La recherche visait principalement à examiner les perceptions de la prestation du Bureau du surintendant des institutions financières (BSIF) à titre d'organisme de réglementation et de surveillance des institutions de dépôts fédérales. Elle avait pour objectif d'évaluer les consignes du BSIF à l'intention des instances sectorielles, ses activités de surveillance et son processus d'agrément des demandes d'agrément réglementaire.

Méthode

Au total, 44 entrevues ont été menées auprès de 38 institutions financières de dépôts (ID) réglementées par le BSIF, allant des petites institutions de dépôts aux banques d'importance systémique intérieure (BISi). Au total, 63 personnes ont participé aux entrevues. Les participants étaient des premiers dirigeants, des chefs des finances, des chefs de la gestion des risques, des agents principaux de la conformité et d'autres cadres supérieurs.

Les entrevues ont été menées en personne ou par téléphone entre le 14 février et le 8 mai 2019. Chaque entretien a duré 60 minutes en moyenne.
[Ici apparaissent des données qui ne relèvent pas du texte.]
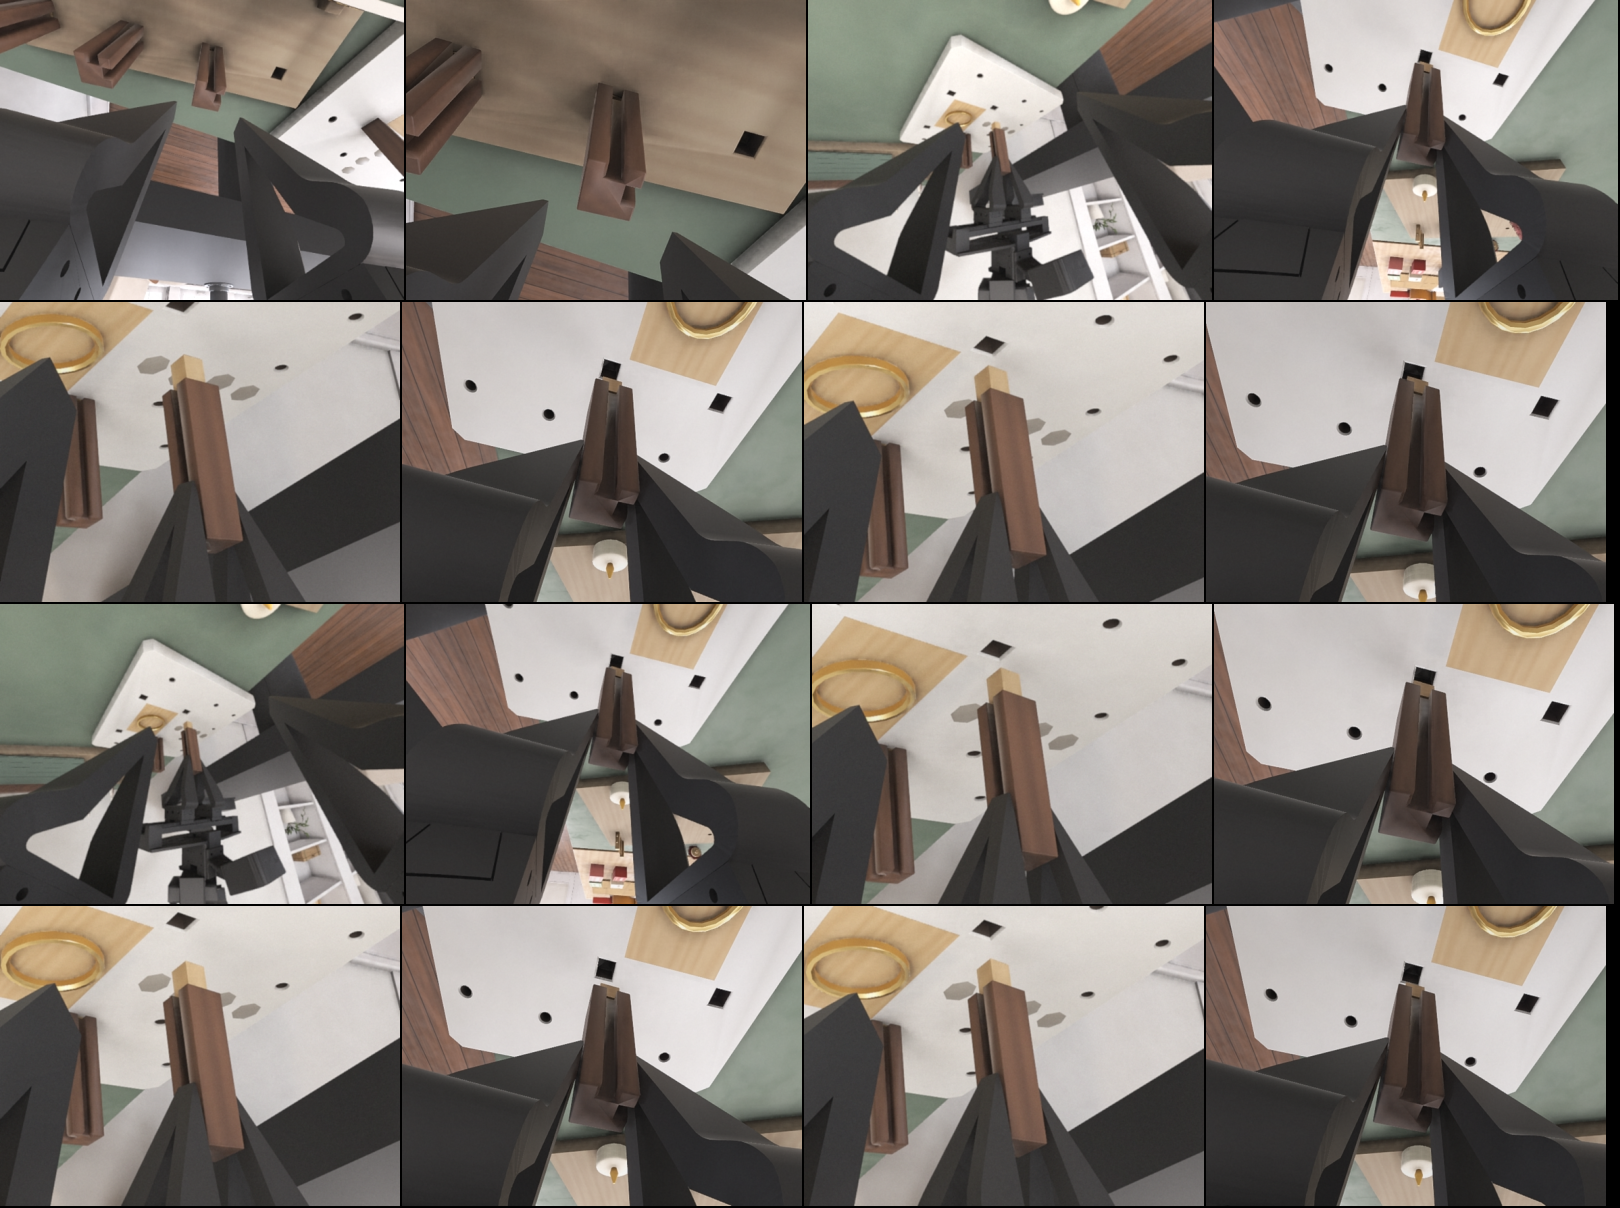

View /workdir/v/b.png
Mise en garde au sujet des études qualitatives

La consultation reposait sur une méthode qualitative et visait à dégager une vaste gamme d'opinions et d'interprétations plutôt que de mesurer le pourcentage de la population cible qui a une opinion donnée. Ainsi, les constatations donnent une idée de l'opinion des participants à propos des questions étudiées, mais ne peuvent être généralisées à l'ensemble des cadres supérieurs des institutions de dépôts réglementées par le BSIF. Les constatations indiquent plutôt des thèmes et une orientation. Elles ne peuvent être utilisées pour estimer le pourcentage ou le nombre de personnes qui ont une opinion particulière, car elles ne sont pas statistiquement projetables.

Principales conclusions

Impressions générales

Satisfaction à l'égard de la prestation du BSIF en qualité de principal organisme de réglementation et de surveillance prudentielle du secteur des services financiers du Canada

  • La satisfaction à l'égard du BSIF est généralisée. Voici quelques exemples de perception positive.
    • Le BSIF est un organisme de réglementation et de surveillance fondé sur des principes, ce qui permet à toutes les ID de donner suite aux consignes en fonction de leur nature, de leur taille et de leur complexité. Les répondants qui ont de l'expérience avec les organismes de réglementation d'autres pays ont souvent indiqué qu'ils préféraient cela à la réglementation davantage fondée sur des règles appliquée dans certains autres pays.
    • Les relations de travail avec l'équipe de surveillance du BSIF sont bonnes. Les surveillants sont bien informés et professionnels et ils participent à l'établissement de relations avec l'ID.
    • La communication est efficace. Le BSIF est facilement accessible, réceptif et professionnel. La communication est franche, ouverte et constructive. Le BSIF communique clairement ses attentes.
    • Le BSIF dispose de processus efficaces pour consulter l'industrie.
    • Le BSIF est un organisme de réglementation prudentielle efficace qui veille à la solidité du secteur canadien des institutions de dépôts.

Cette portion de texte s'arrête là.